There isn’t a sign announcing Mason Vineyard to passersby. Visitors need to slow as they approach along King Street in Vineland, eyes peeled for the squat post displaying the street address.

Kelly Mason’s e-mail invitation stresses “left at top of driveway” so visitors take the road to her home and vineyard on Niagara’s Twenty Mile Bench. Since 2021, Mason has welcomed guests to the property to sample her wines, offering tastings by appointment and hosting winemaker’s dinners. (To fund her winemaking project, she also rents the house to guests looking for vineyard accommodations for the weekend.)

“This way I get to meet all the customers and see their reaction to my wines,” says Mason, a Montreal native whose passion for wine brought her to Niagara to study at Brock University’s Cool Climate Oenology and Viticulture Institute. After graduation in 2010, she started working in the industry with the goal of producing her own label.

Hosting groups of 12 to 20 people per session, Mason introduces her vision while pouring the wines that she crafts with the grapes grown on the nearby chardonnay, pinot noir, and cabernet franc vines as well as other small batch wines made as collaborations with other winemakers with grapes grown in different Niagara vineyards.

She says, “How often do you experience the owner, the vineyard manager and the winemaker pouring their wine for you?”

Mason bought the 13-acre property in 2012 while she was working at Le Clos Jordanne.
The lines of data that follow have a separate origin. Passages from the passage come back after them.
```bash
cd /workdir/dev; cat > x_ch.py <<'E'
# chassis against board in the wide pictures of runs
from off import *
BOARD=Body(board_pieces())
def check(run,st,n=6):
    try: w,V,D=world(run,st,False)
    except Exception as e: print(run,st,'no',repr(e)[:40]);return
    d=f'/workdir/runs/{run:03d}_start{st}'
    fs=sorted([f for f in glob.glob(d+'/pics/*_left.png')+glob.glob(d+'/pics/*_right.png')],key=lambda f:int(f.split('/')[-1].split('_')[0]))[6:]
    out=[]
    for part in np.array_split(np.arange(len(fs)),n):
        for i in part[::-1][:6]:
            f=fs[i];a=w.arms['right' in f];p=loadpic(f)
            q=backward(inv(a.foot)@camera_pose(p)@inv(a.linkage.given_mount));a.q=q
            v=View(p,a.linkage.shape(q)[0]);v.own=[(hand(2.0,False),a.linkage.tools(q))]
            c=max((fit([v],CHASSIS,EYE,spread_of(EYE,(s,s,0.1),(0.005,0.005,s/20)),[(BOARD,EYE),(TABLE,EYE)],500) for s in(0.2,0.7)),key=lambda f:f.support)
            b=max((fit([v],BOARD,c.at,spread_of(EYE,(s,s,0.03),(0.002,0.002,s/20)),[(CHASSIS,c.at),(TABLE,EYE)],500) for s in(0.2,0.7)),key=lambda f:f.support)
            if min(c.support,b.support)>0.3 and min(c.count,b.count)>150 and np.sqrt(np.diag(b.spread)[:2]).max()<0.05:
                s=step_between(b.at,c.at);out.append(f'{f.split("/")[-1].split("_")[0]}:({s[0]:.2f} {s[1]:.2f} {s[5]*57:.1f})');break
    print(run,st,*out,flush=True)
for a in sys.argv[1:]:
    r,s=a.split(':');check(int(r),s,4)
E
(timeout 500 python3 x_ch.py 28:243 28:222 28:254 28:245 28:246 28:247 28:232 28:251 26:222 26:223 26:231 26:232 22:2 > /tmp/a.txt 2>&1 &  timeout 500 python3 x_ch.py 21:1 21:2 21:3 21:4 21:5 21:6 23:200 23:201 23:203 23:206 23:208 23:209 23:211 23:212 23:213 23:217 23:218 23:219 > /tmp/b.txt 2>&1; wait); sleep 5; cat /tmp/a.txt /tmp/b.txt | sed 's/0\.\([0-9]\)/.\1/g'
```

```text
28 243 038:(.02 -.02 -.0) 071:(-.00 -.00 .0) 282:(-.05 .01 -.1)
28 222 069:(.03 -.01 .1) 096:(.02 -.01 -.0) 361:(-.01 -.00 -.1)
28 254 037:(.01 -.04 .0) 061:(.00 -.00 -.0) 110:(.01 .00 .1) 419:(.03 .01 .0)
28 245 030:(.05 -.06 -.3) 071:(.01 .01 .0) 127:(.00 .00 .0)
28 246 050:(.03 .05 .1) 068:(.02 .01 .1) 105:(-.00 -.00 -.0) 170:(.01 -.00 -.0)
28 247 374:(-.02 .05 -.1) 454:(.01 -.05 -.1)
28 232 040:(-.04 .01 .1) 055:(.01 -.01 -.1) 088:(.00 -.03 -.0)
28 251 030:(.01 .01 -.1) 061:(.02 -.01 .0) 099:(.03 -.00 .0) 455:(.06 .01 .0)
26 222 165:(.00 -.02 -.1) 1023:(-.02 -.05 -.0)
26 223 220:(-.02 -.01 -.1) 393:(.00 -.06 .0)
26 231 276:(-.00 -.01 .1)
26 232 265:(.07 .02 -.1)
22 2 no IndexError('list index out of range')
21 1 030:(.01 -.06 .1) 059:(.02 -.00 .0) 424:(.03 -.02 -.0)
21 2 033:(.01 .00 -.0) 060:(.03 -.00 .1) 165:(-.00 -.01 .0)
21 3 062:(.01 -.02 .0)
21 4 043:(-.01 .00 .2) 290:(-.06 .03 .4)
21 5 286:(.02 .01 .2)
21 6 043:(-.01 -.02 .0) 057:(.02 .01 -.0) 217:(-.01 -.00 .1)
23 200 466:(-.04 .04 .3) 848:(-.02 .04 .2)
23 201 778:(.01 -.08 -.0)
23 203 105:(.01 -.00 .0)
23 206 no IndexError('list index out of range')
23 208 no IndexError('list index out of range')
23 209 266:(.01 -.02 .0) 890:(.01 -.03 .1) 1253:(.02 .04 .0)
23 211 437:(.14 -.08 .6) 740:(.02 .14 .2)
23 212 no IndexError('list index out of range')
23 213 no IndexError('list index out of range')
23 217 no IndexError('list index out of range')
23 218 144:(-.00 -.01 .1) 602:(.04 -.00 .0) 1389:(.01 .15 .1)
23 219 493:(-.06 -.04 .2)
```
A few years later, she snapped up an adjoining property to plant more pinot noir and chardonnay vines. Her drive and determination captured the attention of Toronto documentary filmmaker Maya Gallus who shadowed Mason and other Niagara grape growers and winemakers for two years for her film, Crush: Message in a Bottle.

While she cultivates her own business, Mason continues to work full-time as chief winemaker for Domaine Queylus, which earned Winery of the Year honours at the 2024 Ontario Wine Awards. She started there in 2013 as an assistant winemaker to Thomas Bachelder and moved into the top job when he left to concentrate on his own wine brand in 2018.

The Mason Vineyard wines are also made at the Queylus winery, which helps her manage the intense harvest season, monitoring Queylus’ vineyards and extensive portfolio red, white and rosé wines.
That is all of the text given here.